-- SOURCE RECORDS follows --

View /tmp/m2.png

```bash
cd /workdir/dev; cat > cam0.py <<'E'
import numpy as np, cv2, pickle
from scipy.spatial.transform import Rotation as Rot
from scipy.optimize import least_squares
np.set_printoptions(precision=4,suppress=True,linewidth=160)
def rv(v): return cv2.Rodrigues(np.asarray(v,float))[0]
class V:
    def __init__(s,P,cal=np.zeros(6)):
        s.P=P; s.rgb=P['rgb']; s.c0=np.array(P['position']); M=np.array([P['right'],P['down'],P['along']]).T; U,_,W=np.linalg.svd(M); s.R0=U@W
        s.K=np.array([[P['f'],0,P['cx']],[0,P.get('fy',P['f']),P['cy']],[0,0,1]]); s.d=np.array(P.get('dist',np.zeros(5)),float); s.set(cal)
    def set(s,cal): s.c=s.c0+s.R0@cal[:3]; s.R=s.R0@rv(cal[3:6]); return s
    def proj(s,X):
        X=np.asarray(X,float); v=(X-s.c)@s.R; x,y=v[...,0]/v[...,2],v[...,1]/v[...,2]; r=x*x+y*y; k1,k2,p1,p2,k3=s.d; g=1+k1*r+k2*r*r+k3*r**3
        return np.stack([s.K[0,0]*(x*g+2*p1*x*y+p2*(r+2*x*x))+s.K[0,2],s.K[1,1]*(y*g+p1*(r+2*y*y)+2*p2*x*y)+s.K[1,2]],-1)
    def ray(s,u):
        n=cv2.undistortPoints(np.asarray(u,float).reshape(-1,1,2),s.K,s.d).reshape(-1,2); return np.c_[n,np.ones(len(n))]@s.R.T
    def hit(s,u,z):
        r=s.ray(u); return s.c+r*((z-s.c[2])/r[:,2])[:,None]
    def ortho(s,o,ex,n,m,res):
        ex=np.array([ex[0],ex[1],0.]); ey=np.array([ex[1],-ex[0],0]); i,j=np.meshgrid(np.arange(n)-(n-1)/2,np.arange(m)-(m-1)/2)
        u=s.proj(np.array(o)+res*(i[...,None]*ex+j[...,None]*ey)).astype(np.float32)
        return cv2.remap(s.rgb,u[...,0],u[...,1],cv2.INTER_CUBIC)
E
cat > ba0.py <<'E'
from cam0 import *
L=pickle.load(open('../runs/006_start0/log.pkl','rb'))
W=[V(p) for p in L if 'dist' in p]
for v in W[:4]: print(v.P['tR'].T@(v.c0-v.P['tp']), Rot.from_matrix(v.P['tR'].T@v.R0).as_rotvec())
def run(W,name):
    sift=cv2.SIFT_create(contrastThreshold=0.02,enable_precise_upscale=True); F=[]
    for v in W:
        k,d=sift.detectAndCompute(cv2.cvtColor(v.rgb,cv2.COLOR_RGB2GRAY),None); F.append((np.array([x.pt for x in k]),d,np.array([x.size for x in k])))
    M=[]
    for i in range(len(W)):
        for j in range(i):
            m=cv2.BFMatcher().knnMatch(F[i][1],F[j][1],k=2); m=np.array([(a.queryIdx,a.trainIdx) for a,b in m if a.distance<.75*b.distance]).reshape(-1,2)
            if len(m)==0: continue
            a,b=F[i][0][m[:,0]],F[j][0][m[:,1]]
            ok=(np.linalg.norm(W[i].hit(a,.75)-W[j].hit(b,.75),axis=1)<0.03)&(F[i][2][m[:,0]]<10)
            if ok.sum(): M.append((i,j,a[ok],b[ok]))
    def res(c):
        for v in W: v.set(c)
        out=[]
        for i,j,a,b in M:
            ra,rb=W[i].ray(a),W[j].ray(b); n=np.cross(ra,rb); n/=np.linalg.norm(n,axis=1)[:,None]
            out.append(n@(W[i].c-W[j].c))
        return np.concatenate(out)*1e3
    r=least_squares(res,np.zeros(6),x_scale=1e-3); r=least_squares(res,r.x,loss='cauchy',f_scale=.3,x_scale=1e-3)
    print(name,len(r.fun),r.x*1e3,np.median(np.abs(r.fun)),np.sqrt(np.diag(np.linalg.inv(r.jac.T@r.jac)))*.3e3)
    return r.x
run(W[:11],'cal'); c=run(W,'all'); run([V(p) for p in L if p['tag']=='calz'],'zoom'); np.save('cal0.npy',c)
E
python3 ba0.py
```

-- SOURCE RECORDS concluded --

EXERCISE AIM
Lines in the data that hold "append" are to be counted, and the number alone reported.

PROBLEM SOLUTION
3